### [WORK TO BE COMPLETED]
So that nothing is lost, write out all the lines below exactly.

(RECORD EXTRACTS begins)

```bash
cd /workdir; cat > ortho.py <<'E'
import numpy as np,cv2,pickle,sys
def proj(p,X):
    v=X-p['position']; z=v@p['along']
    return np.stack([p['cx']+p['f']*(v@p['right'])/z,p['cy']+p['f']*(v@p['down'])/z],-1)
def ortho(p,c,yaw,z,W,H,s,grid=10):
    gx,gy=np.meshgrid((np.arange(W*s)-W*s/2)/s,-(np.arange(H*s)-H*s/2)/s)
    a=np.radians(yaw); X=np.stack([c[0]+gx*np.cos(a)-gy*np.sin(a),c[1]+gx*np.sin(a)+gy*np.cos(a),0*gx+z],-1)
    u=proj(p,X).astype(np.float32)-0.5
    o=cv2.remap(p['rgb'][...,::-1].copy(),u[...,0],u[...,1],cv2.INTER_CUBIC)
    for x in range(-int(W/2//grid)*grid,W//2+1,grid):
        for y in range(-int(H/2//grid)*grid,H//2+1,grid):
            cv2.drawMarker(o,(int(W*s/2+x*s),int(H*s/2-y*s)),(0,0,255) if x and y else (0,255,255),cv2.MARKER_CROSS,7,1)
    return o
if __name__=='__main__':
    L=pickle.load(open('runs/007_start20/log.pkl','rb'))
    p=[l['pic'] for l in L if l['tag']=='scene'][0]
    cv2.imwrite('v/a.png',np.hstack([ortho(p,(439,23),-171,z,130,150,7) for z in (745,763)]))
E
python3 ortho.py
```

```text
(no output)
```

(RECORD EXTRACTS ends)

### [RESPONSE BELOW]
```bash
cd /workdir; cat > ortho.py <<'E'
import numpy as np,cv2,pickle,sys
def proj(p,X):
    v=X-p['position']; z=v@p['along']
    return np.stack([p['cx']+p['f']*(v@p['right'])/z,p['cy']+p['f']*(v@p['down'])/z],-1)
def ortho(p,c,yaw,z,W,H,s,grid=10):
    gx,gy=np.meshgrid((np.arange(W*s)-W*s/2)/s,-(np.arange(H*s)-H*s/2)/s)
    a=np.radians(yaw); X=np.stack([c[0]+gx*np.cos(a)-gy*np.sin(a),c[1]+gx*np.sin(a)+gy*np.cos(a),0*gx+z],-1)
    u=proj(p,X).astype(np.float32)-0.5
    o=cv2.remap(p['rgb'][...,::-1].copy(),u[...,0],u[...,1],cv2.INTER_CUBIC)
    for x in range(-int(W/2//grid)*grid,W//2+1,grid):
        for y in range(-int(H/2//grid)*grid,H//2+1,grid):
            cv2.drawMarker(o,(int(W*s/2+x*s),int(H*s/2-y*s)),(0,0,255) if x and y else (0,255,255),cv2.MARKER_CROSS,7,1)
    return o
if __name__=='__main__':
    L=pickle.load(open('runs/007_start20/log.pkl','rb'))
    p=[l['pic'] for l in L if l['tag']=='scene'][0]
    cv2.imwrite('v/a.png',np.hstack([ortho(p,(439,23),-171,z,130,150,7) for z in (745,763)]))
E
python3 ortho.py
```

```text
(no output)
```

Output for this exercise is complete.